然而陆照野却没有任何怨言,只是想到昨天那场不愉快的讨论,多少有些尴尬。
他把事情搞砸了,陆照野心中暗暗有些懊恼,可看着季青临起床时睡的微卷的头发,他的心又不自觉地变得很柔软。
要给他的绵绵更好的体验才是,不该这么仓促的,这样毫无准备,又这样草率,万一让季青临以后都抗拒和他做这种事怎么办?所以下次吧,下次他会准备好一切。
只是摸到口袋里陆司寒送的东西,陆照野不由有些尴尬,该怎么跟他哥说,这东西到最后也没用上。
说曹操,曹操到。
才早晨六点,往常来说,他哥这时候才刚入睡不久,今天居然破天荒地给他发了短信。
“带你男朋友回家来,马上。”
陆照野有些丈二摸不着头脑,不过他既然打定主意这辈子都会和季青临在一起,那么见家长是迟早的事。
陆照野走过去,将床边的拖鞋穿到季青临脚上,“地上很凉,绵绵。”
季青临轻轻地踩在他的膝盖上,忍不住晃来晃去,“陆照野,你真是我的二十四孝男朋友。你是故意把我惯坏的吧,让我离了你,再也找不到这么好的。”

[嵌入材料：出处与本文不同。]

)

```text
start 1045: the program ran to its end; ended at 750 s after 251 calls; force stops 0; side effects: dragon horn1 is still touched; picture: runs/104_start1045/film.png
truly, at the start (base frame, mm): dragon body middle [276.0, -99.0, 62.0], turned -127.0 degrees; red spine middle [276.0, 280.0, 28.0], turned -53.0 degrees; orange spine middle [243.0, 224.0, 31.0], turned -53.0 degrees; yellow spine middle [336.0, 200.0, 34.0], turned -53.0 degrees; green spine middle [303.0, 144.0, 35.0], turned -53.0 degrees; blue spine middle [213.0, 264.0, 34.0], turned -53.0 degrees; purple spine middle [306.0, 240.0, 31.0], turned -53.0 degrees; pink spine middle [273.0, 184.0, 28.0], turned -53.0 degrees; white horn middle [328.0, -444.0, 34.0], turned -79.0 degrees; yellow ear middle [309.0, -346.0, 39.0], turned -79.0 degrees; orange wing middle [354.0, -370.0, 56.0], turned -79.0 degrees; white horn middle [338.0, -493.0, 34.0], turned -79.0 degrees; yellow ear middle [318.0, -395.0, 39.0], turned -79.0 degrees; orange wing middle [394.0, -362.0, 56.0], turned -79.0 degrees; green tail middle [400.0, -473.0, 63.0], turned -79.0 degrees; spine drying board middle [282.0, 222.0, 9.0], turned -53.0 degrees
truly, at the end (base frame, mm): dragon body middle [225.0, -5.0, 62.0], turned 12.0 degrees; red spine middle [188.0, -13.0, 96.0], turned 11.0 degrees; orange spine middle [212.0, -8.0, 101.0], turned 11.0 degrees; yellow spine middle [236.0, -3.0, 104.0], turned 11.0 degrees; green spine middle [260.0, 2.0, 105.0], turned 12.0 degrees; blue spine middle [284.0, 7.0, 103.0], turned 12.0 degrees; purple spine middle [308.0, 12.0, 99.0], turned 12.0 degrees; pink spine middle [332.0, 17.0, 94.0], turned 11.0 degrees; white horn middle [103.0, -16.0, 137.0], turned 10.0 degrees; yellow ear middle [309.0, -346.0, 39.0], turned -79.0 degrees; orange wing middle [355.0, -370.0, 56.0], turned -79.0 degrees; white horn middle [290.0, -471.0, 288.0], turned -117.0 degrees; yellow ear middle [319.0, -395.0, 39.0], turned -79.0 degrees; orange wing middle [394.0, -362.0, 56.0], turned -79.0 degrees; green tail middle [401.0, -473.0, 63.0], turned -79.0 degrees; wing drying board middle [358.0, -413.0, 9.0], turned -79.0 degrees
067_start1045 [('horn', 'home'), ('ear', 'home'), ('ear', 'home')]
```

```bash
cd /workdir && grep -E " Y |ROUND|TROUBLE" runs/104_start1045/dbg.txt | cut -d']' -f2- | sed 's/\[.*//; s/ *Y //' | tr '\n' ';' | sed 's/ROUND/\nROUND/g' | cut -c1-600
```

陆照野扬了扬嘴角,“那么绵绵,你的二十四孝男朋友,现在要带你回家见家长,你愿意吗?”
季青临愣了,见陆司寒?
陆司寒只见过他穿女装的样子,应该不会有问题吧?
他虽然打心底里想推脱,可陆照野脸上期待的表情太明显。
毕竟,见家长,对于感情稳定发展的情况来说,象征着某种交托仪式。
季青临忽然心软了,他决定打个赌,反正他向来运气很好。
然而或许他的运气并不是一直那么好。
陆照野开车到季青临回家,在路上,见季青临不说话,陆照野贴心地说话让他放松。
“我哥这人,看上去是冷冰冰的,但他其实很有责任感,也很爱照顾人。”
陆照野絮絮叨叨地说着,“他知道我很喜欢你,所以不会为难你的。况且我们不是给他准备礼物了吗?”